A taste of Asia – Sonia Fleck

C21 Media December issue features Sonia Fleck, CEO of Bomanbridge Media.

A Taste of Asia

Like most in the industry, I attend many television markets. As a distributor, we take our clients out on the town, and with the utmost care, choose restaurants that will give us paradise on a plate.

Over the years, I have found our Asian clients don’t always love western tastes. Fair enough. Personally, it took me time to understand the grace of kimchi, the tart bite of bitter gourd and other unique Asian delicacies. Today, I’ll fight for a bowl of good tom yum any time.

But this is not a food article. This is about Asian television viewership tastes, or rather their expectation of the experiences.

Asia has one of the largest millennial populations in the world. They have come of age in perpetually quantified state -their genetic data is on apps from Helix, they move with Fitbit and their whereabouts are on Instagram. Millennials are interacting all day but almost entirely through a screen.

This generation grew up watching reality shows, which are generally entertaining programmes about narcissists. Now they are themselves prepared to make their own reality TV.

Asian viewers lived though a rapid economic transformation. Talent, like water, is flowing through all the cracks and breaking down stereotypes. Viewers are themselves so comfortable in front of their own stories. The channels here really want to do more of that, too.
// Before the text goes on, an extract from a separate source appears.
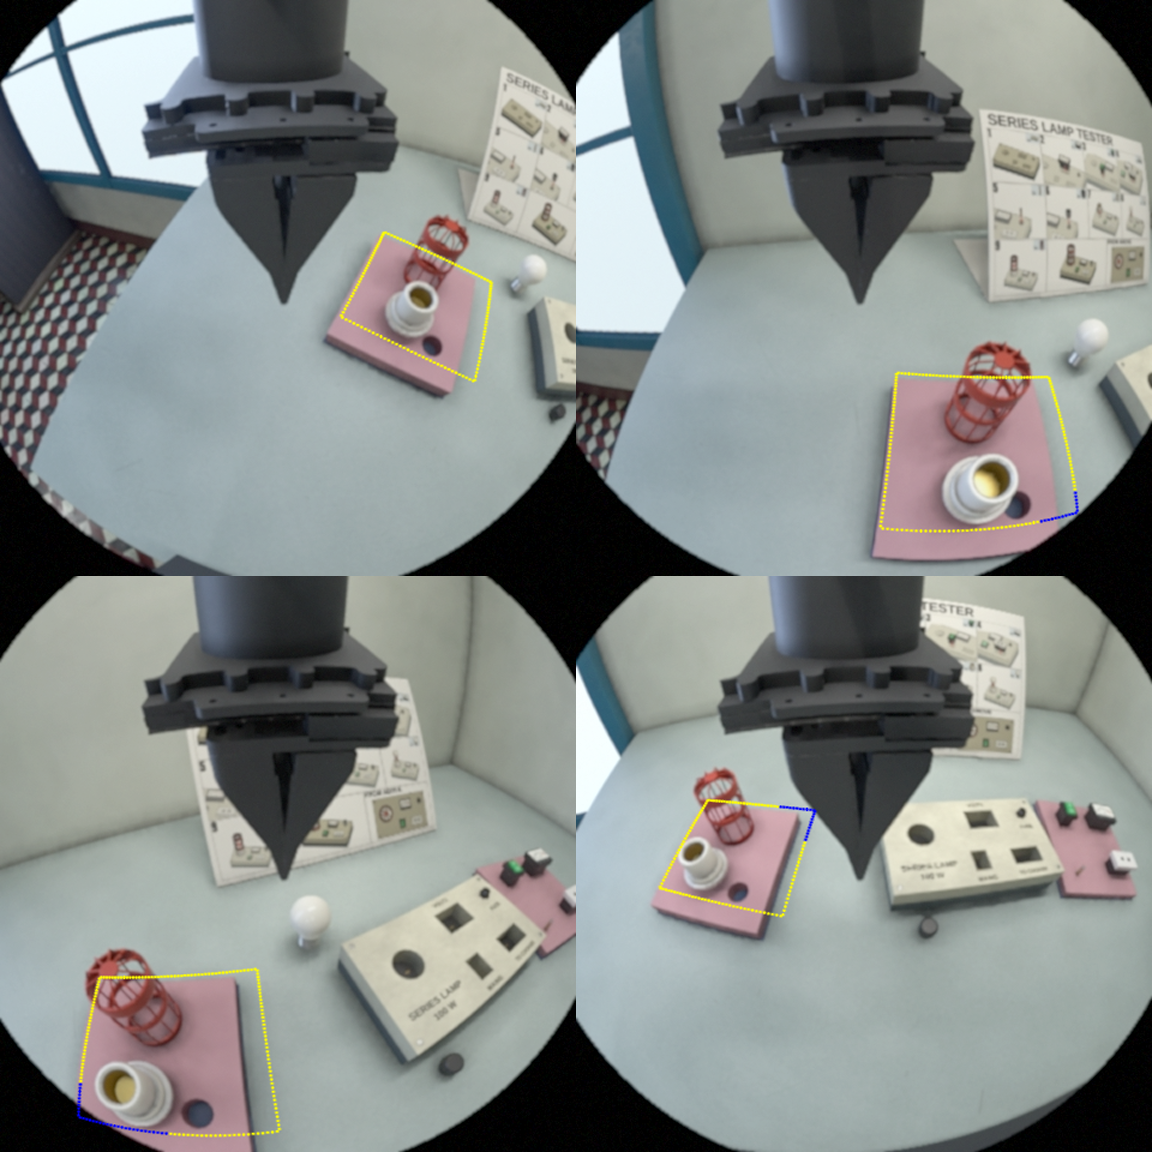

This is not great news for the endless ready-made content available from the West. US drama will always have a place, but it has lost ground in recent years. US superhero series are great, but Asian drama has proven it doesn’t have to be all action and violence. We now see fantastic Asian local prime-time shows about families, growing up, romance, friendship – I call it ‘the good stuff in life’. For example, a K-drama doesn’t take the idea of love and max it out all at once, with main characters becoming intimate by episode two. It gradually blossoms over the course of the show, proving that the little things are what matter. It’s the underlying emotional tension of Pride & Prejudice all over again with eastern nuance. And it works. In Asia these series last up to 20 episodes, so the infatuated viewer gets a lot more bang for their-throbbing buck!

In lifestyle content, DIY and remake shows generally don’t do well in Asia. Series can only get a real fan base if the presenter is light, fun and not too hands-on with the saws and hammers. The general attitude in Asia is to leave it to the professionals.

Travelogues do well, but Asians travel now more than ever and have a seasoned eye when it comes to the joys of globetrotting. They don’t want presenters who are bystanders, they want to see them live it, show emotion and maybe make mistakes in their quest to be real.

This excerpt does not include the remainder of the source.